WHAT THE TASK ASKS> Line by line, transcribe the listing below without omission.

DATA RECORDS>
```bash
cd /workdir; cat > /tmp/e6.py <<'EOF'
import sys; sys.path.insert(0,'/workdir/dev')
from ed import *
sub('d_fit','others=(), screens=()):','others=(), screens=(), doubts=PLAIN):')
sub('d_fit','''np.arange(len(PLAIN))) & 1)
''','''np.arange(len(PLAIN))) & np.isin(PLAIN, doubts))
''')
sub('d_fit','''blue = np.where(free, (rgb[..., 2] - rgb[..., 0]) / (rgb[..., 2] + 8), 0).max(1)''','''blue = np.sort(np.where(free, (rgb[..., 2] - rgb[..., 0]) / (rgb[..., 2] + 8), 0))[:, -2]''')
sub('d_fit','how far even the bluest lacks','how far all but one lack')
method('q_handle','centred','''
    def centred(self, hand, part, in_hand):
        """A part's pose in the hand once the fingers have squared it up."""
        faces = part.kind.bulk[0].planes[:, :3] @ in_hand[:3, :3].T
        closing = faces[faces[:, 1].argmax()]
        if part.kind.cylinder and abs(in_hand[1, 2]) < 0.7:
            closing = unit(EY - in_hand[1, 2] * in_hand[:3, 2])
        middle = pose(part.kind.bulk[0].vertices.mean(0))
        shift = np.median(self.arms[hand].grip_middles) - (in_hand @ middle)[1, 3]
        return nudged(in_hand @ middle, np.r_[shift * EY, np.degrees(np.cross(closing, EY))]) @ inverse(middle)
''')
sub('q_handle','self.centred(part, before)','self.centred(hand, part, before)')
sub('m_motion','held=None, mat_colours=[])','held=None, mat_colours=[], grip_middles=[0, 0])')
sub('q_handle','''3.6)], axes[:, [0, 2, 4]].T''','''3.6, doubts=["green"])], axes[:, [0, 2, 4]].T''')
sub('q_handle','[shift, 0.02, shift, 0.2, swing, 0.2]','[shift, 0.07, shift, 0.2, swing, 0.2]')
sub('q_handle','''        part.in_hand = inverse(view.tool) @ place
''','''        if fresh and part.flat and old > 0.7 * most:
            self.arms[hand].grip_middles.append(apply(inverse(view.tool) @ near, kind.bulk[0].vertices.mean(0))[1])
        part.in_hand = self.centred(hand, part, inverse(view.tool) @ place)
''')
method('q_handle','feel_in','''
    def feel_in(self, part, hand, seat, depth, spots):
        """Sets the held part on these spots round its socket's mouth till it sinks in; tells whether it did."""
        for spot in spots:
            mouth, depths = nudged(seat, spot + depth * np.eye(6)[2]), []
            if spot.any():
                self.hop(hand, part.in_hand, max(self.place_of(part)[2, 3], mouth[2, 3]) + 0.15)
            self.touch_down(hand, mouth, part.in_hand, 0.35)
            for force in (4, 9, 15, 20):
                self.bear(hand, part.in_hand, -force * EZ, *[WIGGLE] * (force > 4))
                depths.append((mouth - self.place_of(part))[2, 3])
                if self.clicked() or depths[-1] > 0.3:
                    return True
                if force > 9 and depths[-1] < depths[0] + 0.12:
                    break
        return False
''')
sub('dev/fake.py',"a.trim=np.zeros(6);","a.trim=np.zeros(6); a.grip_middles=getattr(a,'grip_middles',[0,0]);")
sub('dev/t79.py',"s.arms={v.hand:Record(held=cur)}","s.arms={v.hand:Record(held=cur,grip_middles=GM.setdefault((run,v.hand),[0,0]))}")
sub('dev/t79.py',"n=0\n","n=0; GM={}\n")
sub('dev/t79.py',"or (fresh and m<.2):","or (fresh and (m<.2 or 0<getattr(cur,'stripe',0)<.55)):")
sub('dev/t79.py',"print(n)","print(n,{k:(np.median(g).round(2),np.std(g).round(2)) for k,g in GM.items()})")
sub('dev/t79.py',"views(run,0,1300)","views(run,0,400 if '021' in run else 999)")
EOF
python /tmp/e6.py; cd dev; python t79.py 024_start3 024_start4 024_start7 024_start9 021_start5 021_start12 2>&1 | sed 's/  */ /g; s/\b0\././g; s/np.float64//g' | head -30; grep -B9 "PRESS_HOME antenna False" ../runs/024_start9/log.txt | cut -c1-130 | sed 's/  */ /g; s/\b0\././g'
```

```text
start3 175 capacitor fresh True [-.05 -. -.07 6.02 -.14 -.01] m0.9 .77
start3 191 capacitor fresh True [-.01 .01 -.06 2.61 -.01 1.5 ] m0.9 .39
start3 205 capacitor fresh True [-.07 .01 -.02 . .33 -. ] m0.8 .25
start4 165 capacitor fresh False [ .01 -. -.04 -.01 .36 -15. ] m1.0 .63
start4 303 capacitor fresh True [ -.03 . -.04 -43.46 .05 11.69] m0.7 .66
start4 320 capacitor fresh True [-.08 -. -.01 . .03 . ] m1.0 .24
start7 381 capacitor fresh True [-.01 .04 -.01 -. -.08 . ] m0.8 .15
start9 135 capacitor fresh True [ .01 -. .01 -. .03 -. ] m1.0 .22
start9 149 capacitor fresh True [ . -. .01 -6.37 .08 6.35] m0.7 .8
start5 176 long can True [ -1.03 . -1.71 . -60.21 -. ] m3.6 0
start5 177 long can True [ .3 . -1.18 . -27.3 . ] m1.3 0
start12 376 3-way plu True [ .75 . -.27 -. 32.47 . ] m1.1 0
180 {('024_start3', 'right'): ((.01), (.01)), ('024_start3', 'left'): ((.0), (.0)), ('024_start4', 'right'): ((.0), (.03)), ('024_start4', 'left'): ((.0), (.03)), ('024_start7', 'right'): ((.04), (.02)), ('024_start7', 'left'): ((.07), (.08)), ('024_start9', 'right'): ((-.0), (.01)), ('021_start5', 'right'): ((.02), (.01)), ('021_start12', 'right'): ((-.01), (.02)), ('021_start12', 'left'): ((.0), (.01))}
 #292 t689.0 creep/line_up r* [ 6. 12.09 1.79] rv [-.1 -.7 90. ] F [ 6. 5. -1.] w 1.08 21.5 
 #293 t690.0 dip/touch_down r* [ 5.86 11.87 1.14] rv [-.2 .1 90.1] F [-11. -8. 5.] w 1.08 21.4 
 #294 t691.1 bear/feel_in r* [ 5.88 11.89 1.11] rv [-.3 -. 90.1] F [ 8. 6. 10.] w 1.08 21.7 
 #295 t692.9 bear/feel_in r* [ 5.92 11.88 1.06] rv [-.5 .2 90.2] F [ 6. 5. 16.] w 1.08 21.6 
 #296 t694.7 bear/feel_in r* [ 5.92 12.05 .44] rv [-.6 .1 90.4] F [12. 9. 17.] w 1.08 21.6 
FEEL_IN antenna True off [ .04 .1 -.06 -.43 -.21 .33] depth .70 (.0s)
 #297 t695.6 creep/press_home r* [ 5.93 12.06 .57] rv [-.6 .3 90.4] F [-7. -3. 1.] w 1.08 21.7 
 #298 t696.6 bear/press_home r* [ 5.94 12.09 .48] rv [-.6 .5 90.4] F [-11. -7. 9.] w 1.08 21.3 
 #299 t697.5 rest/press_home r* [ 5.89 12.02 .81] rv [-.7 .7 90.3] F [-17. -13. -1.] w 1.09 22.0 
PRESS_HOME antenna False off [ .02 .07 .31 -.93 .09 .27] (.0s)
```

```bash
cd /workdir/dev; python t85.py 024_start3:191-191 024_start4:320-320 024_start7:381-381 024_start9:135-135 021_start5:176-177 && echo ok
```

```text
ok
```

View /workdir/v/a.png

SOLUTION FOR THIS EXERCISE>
```bash
cd /workdir; cat > /tmp/e6.py <<'EOF'
import sys; sys.path.insert(0,'/workdir/dev')
from ed import *
sub('d_fit','others=(), screens=()):','others=(), screens=(), doubts=PLAIN):')
sub('d_fit','''np.arange(len(PLAIN))) & 1)
''','''np.arange(len(PLAIN))) & np.isin(PLAIN, doubts))
''')
sub('d_fit','''blue = np.where(free, (rgb[..., 2] - rgb[..., 0]) / (rgb[..., 2] + 8), 0).max(1)''','''blue = np.sort(np.where(free, (rgb[..., 2] - rgb[..., 0]) / (rgb[..., 2] + 8), 0))[:, -2]''')
sub('d_fit','how far even the bluest lacks','how far all but one lack')
method('q_handle','centred','''
    def centred(self, hand, part, in_hand):
        """A part's pose in the hand once the fingers have squared it up."""
        faces = part.kind.bulk[0].planes[:, :3] @ in_hand[:3, :3].T
        closing = faces[faces[:, 1].argmax()]
        if part.kind.cylinder and abs(in_hand[1, 2]) < 0.7:
            closing = unit(EY - in_hand[1, 2] * in_hand[:3, 2])
        middle = pose(part.kind.bulk[0].vertices.mean(0))
        shift = np.median(self.arms[hand].grip_middles) - (in_hand @ middle)[1, 3]
        return nudged(in_hand @ middle, np.r_[shift * EY, np.degrees(np.cross(closing, EY))]) @ inverse(middle)
''')
sub('q_handle','self.centred(part, before)','self.centred(hand, part, before)')
sub('m_motion','held=None, mat_colours=[])','held=None, mat_colours=[], grip_middles=[0, 0])')
sub('q_handle','''3.6)], axes[:, [0, 2, 4]].T''','''3.6, doubts=["green"])], axes[:, [0, 2, 4]].T''')
sub('q_handle','[shift, 0.02, shift, 0.2, swing, 0.2]','[shift, 0.07, shift, 0.2, swing, 0.2]')
sub('q_handle','''        part.in_hand = inverse(view.tool) @ place
''','''        if fresh and part.flat and old > 0.7 * most:
            self.arms[hand].grip_middles.append(apply(inverse(view.tool) @ near, kind.bulk[0].vertices.mean(0))[1])
        part.in_hand = self.centred(hand, part, inverse(view.tool) @ place)
''')
method('q_handle','feel_in','''
    def feel_in(self, part, hand, seat, depth, spots):
        """Sets the held part on these spots round its socket's mouth till it sinks in; tells whether it did."""
        for spot in spots:
            mouth, depths = nudged(seat, spot + depth * np.eye(6)[2]), []
            if spot.any():
                self.hop(hand, part.in_hand, max(self.place_of(part)[2, 3], mouth[2, 3]) + 0.15)
            self.touch_down(hand, mouth, part.in_hand, 0.35)
            for force in (4, 9, 15, 20):
                self.bear(hand, part.in_hand, -force * EZ, *[WIGGLE] * (force > 4))
                depths.append((mouth - self.place_of(part))[2, 3])
                if self.clicked() or depths[-1] > 0.3:
                    return True
                if force > 9 and depths[-1] < depths[0] + 0.12:
                    break
        return False
''')
sub('dev/fake.py',"a.trim=np.zeros(6);","a.trim=np.zeros(6); a.grip_middles=getattr(a,'grip_middles',[0,0]);")
sub('dev/t79.py',"s.arms={v.hand:Record(held=cur)}","s.arms={v.hand:Record(held=cur,grip_middles=GM.setdefault((run,v.hand),[0,0]))}")
sub('dev/t79.py',"n=0\n","n=0; GM={}\n")
sub('dev/t79.py',"or (fresh and m<.2):","or (fresh and (m<.2 or 0<getattr(cur,'stripe',0)<.55)):")
sub('dev/t79.py',"print(n)","print(n,{k:(np.median(g).round(2),np.std(g).round(2)) for k,g in GM.items()})")
sub('dev/t79.py',"views(run,0,1300)","views(run,0,400 if '021' in run else 999)")
EOF
python /tmp/e6.py; cd dev; python t79.py 024_start3 024_start4 024_start7 024_start9 021_start5 021_start12 2>&1 | sed 's/  */ /g; s/\b0\././g; s/np.float64//g' | head -30; grep -B9 "PRESS_HOME antenna False" ../runs/024_start9/log.txt | cut -c1-130 | sed 's/  */ /g; s/\b0\././g'
```

```text
start3 175 capacitor fresh True [-.05 -. -.07 6.02 -.14 -.01] m0.9 .77
start3 191 capacitor fresh True [-.01 .01 -.06 2.61 -.01 1.5 ] m0.9 .39
start3 205 capacitor fresh True [-.07 .01 -.02 . .33 -. ] m0.8 .25
start4 165 capacitor fresh False [ .01 -. -.04 -.01 .36 -15. ] m1.0 .63
start4 303 capacitor fresh True [ -.03 . -.04 -43.46 .05 11.69] m0.7 .66
start4 320 capacitor fresh True [-.08 -. -.01 . .03 . ] m1.0 .24
start7 381 capacitor fresh True [-.01 .04 -.01 -. -.08 . ] m0.8 .15
start9 135 capacitor fresh True [ .01 -. .01 -. .03 -. ] m1.0 .22
start9 149 capacitor fresh True [ . -. .01 -6.37 .08 6.35] m0.7 .8
start5 176 long can True [ -1.03 . -1.71 . -60.21 -. ] m3.6 0
start5 177 long can True [ .3 . -1.18 . -27.3 . ] m1.3 0
start12 376 3-way plu True [ .75 . -.27 -. 32.47 . ] m1.1 0
180 {('024_start3', 'right'): ((.01), (.01)), ('024_start3', 'left'): ((.0), (.0)), ('024_start4', 'right'): ((.0), (.03)), ('024_start4', 'left'): ((.0), (.03)), ('024_start7', 'right'): ((.04), (.02)), ('024_start7', 'left'): ((.07), (.08)), ('024_start9', 'right'): ((-.0), (.01)), ('021_start5', 'right'): ((.02), (.01)), ('021_start12', 'right'): ((-.01), (.02)), ('021_start12', 'left'): ((.0), (.01))}
 #292 t689.0 creep/line_up r* [ 6. 12.09 1.79] rv [-.1 -.7 90. ] F [ 6. 5. -1.] w 1.08 21.5 
 #293 t690.0 dip/touch_down r* [ 5.86 11.87 1.14] rv [-.2 .1 90.1] F [-11. -8. 5.] w 1.08 21.4 
 #294 t691.1 bear/feel_in r* [ 5.88 11.89 1.11] rv [-.3 -. 90.1] F [ 8. 6. 10.] w 1.08 21.7 
 #295 t692.9 bear/feel_in r* [ 5.92 11.88 1.06] rv [-.5 .2 90.2] F [ 6. 5. 16.] w 1.08 21.6 
 #296 t694.7 bear/feel_in r* [ 5.92 12.05 .44] rv [-.6 .1 90.4] F [12. 9. 17.] w 1.08 21.6 
FEEL_IN antenna True off [ .04 .1 -.06 -.43 -.21 .33] depth .70 (.0s)
 #297 t695.6 creep/press_home r* [ 5.93 12.06 .57] rv [-.6 .3 90.4] F [-7. -3. 1.] w 1.08 21.7 
 #298 t696.6 bear/press_home r* [ 5.94 12.09 .48] rv [-.6 .5 90.4] F [-11. -7. 9.] w 1.08 21.3 
 #299 t697.5 rest/press_home r* [ 5.89 12.02 .81] rv [-.7 .7 90.3] F [-17. -13. -1.] w 1.09 22.0 
PRESS_HOME antenna False off [ .02 .07 .31 -.93 .09 .27] (.0s)
```

```bash
cd /workdir/dev; python t85.py 024_start3:191-191 024_start4:320-320 024_start7:381-381 024_start9:135-135 021_start5:176-177 && echo ok
```

```text
ok
```

View /workdir/v/a.png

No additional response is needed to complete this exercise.